Harry paused in his retreat and turned. His eyes flicked up to Mary's face a couple times, but he seemed to be finding it very difficult to meet her gaze. Mary however, was staring stalwartly back at him and in her expression was kindness and love and encouragement. She was telling him, without telling him, that she was not upset with him and that she wanted him to stay. Wanted him to be healthy.
Harry tentatively met her eye and a hesitant smile tweaked at his mouth. "I think it takes a lot more than my eating habits to make my mum roll over in her grave. Near-death experiences at the very least, and even those have got to be getting tired." And finally, as several huffs of laughter sounded around the room, Harry's crooked smile pulled up one cheek. But despite the words, he relinquished and turned back to the table to join them for the meal.
Ella, who had been struggling to extricate herself from the opposite side of the table, had just made her way around. She met him as he was pulling out his usual chair next to Gawain. "I drew this for you!" she said. "And I thought you might want this back for a bit."
Harry stood very still, his muscles tensed as he looked down at her hands. In one, Ella was holding out a piece of parchment torn from her sketchpad. In the other, was Harry's Golden Snitch. Harry didn't move for a moment. Merely stood, staring, not at Ella's face, but at her hands. Gawain saw his Adam's apple bob in a swallow before reaching out both hands to accept Ella's offerings.
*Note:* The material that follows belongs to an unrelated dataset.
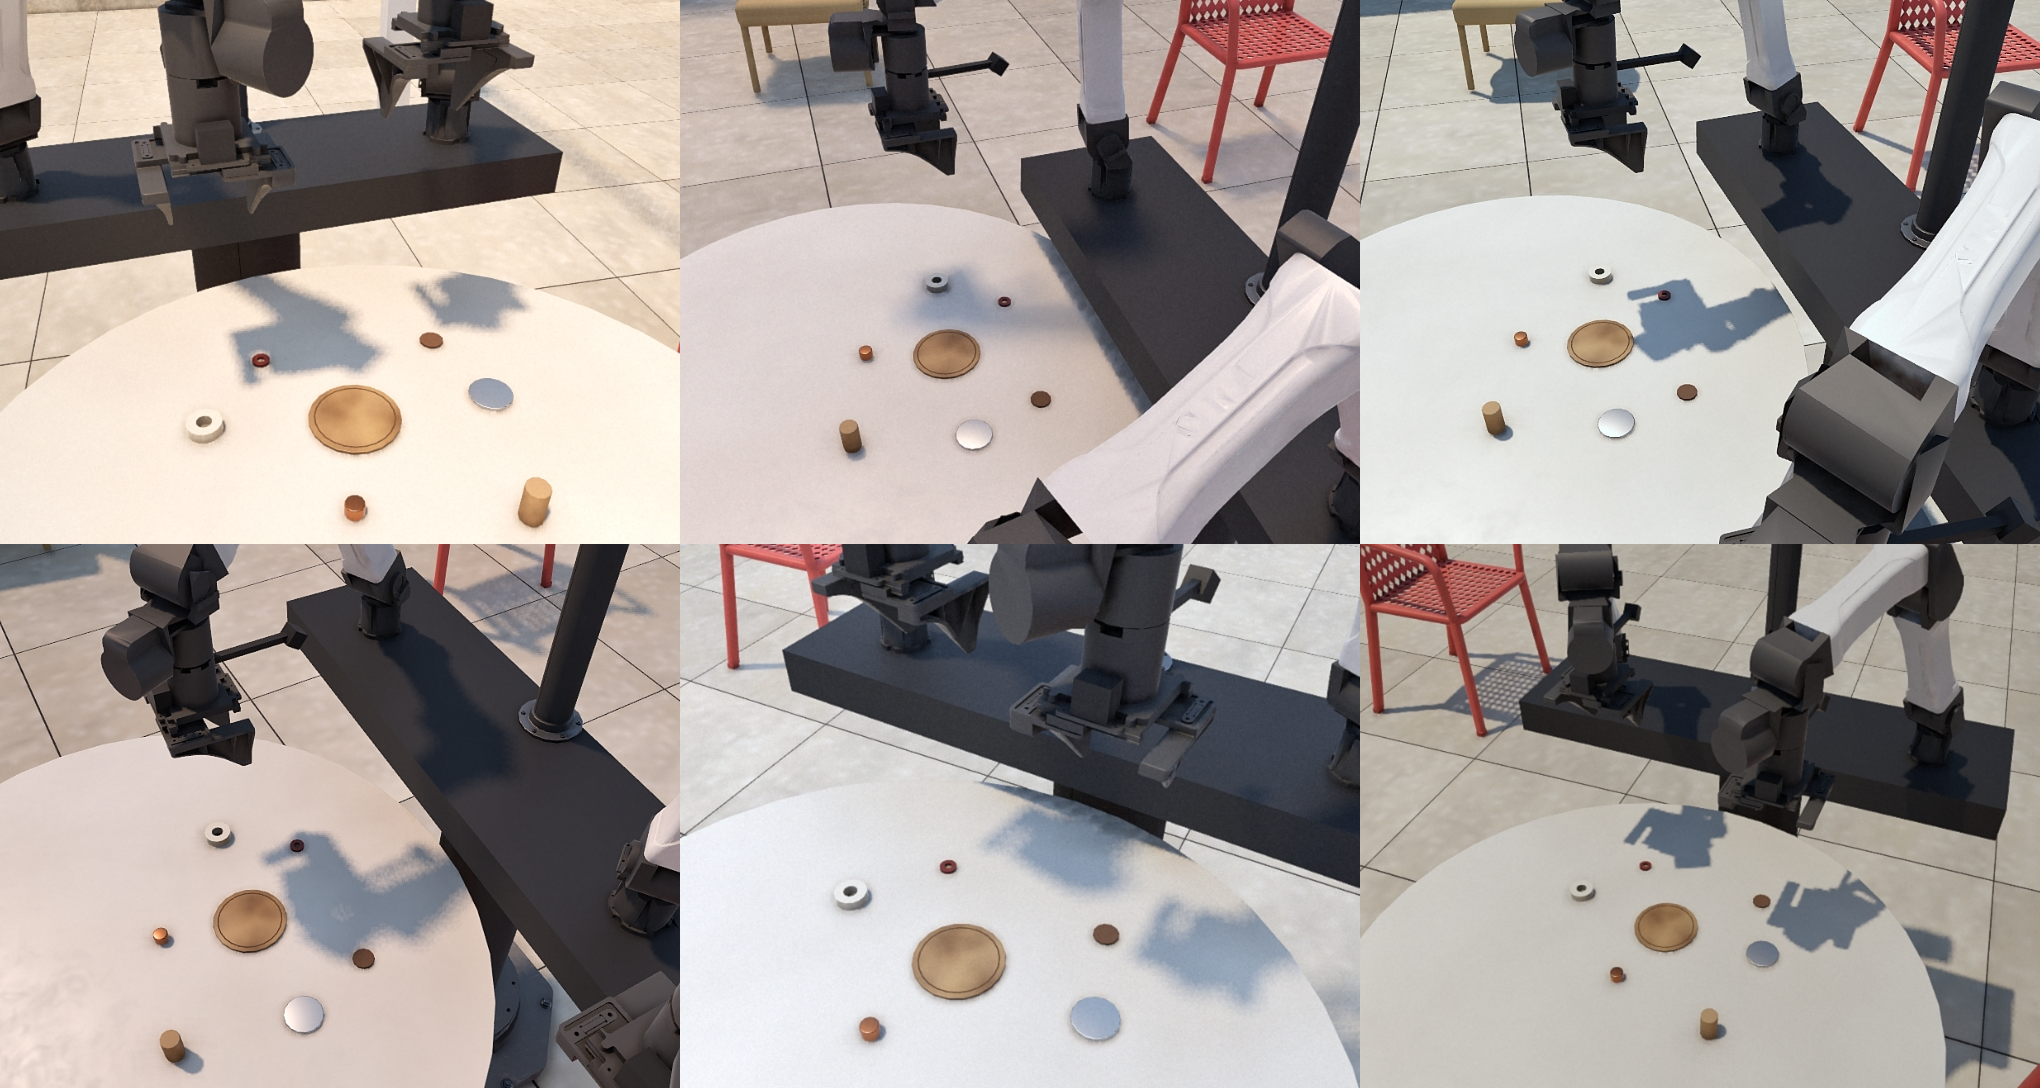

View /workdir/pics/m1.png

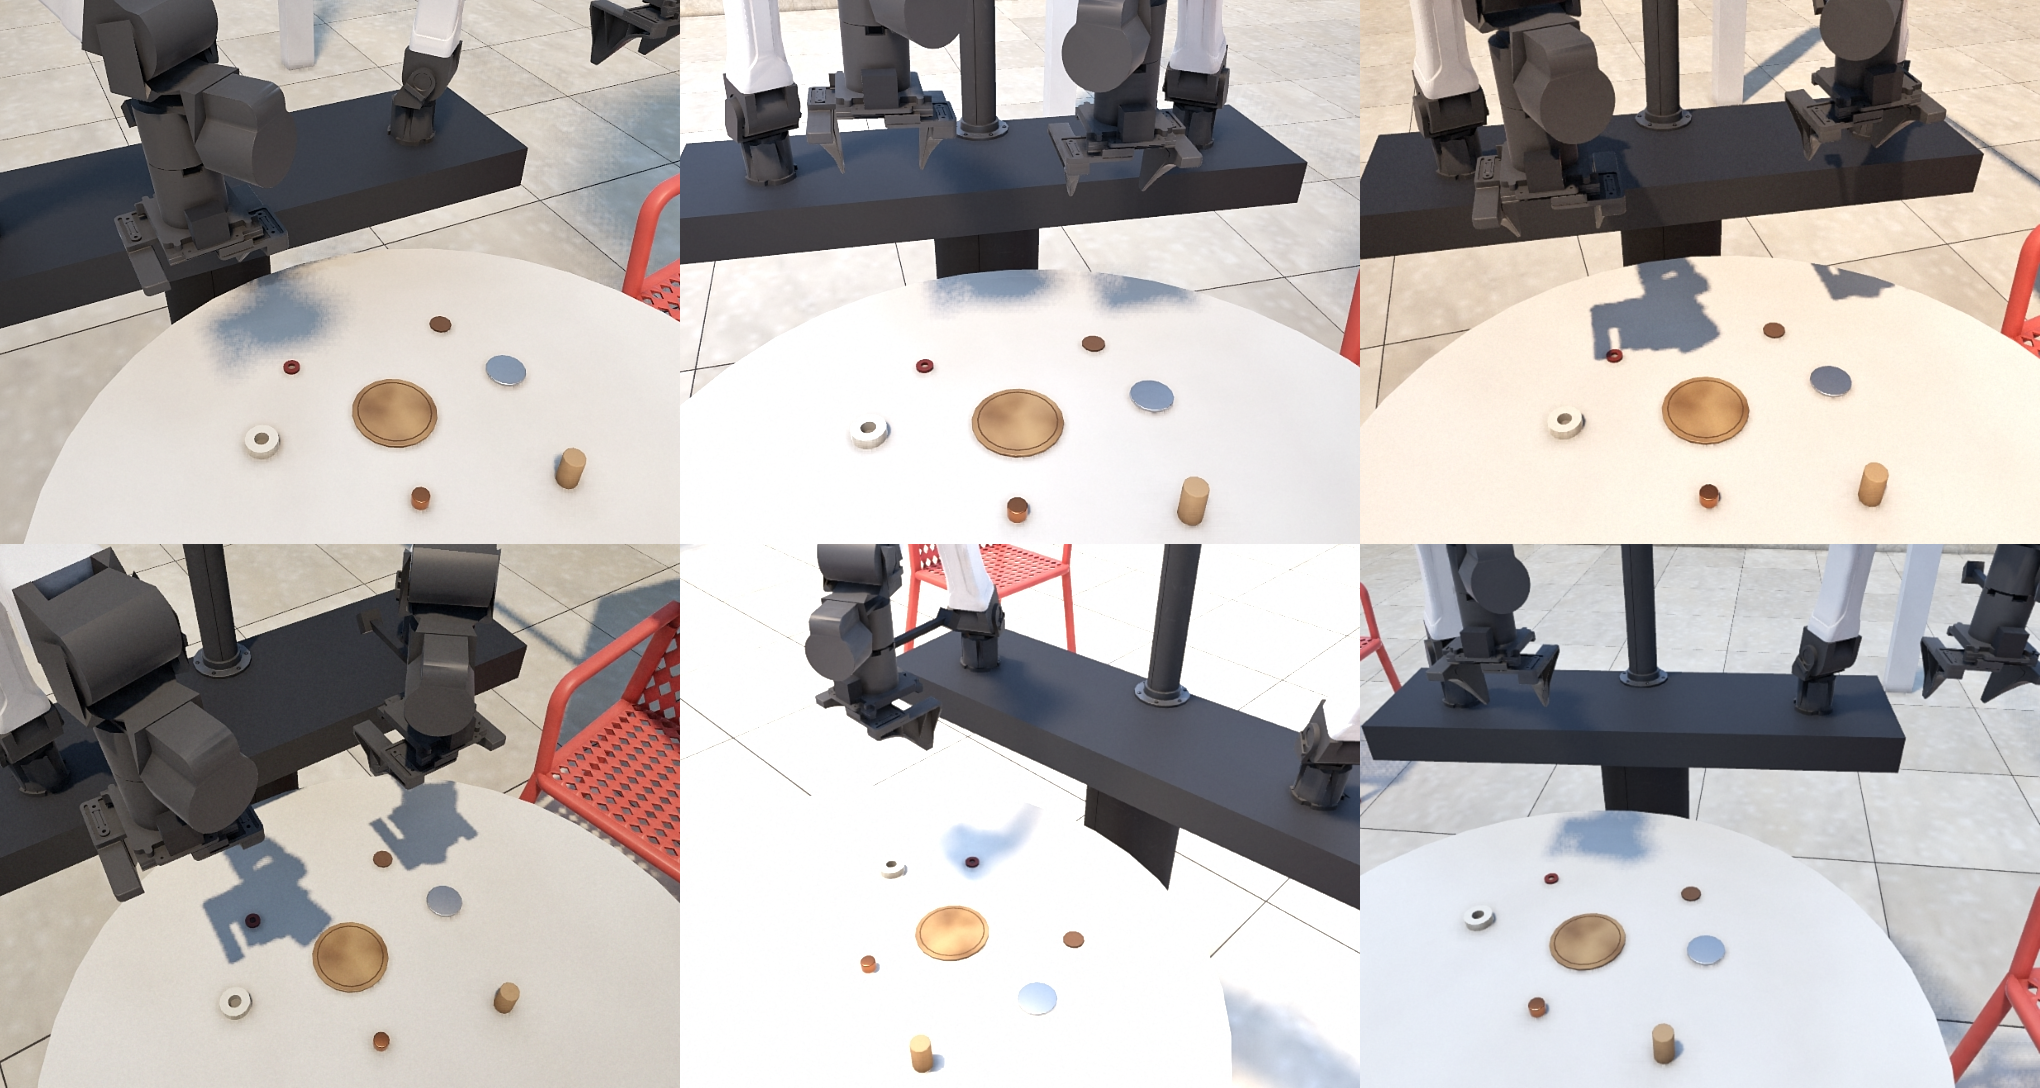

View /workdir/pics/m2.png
Ella dropped the Snitch in his palm and Harry's fist seemed to close reflexively around it. But he had eyes only for the drawing in his hand. He stared at it silently for a long moment. Ella began to squirm as though waiting for the verdict from an art critic, but Harry's face was blank. Even those who had not been paying close attention to the conversation, turned from their plates to glance over curiously.
Then Gawain noticed a small tear in Harry's eye. Harry brushed it aside casually before it fell, and Gawain heard a small sniff as he finally looked up into Ella's face. And then he smiled. And Ella gave a relieved grin back. And Harry pulled her into a hug.
"It's perfect," Gawain heard Harry whisper in her ear, too low for anyone else to hear.
Harry finally took his seat and helped himself to a selection from the ploughman's lunch spread out as Ella danced back to the other side of the table. Gawain noted Harry rolling the Snitch in circles in one hand before pocketing it. The picture Ella had drawn was set carefully where it would not get food on it. Gawain glanced curiously at it.
As most drawings from seven-year-olds were, the picture was crude— the humanesque figures with bulbous bodies and shapeless fingers. The colours bright and unnatural. A blocky house that may have been an approximation of their home in Yorkshire. But there were clearly four people standing together side-by-side. And there was no doubt of whom the drawing was meant to depict: A tall man with a dark beard; a woman with a bun and lime-green Healer's robes; a small girl with long brown hair.
And a boy with green eyes, glasses, and a messy black scribble for hair.
A/N (09.08.2022): Thank you so much for all the sweet well-wishes last post. I've gotten settled into my new job and I'm really loving it and definitely feeling a weight lifted off my shoulders. It means so much to me to have had the support of this beautiful community as I've been figuring out this messy thing called life.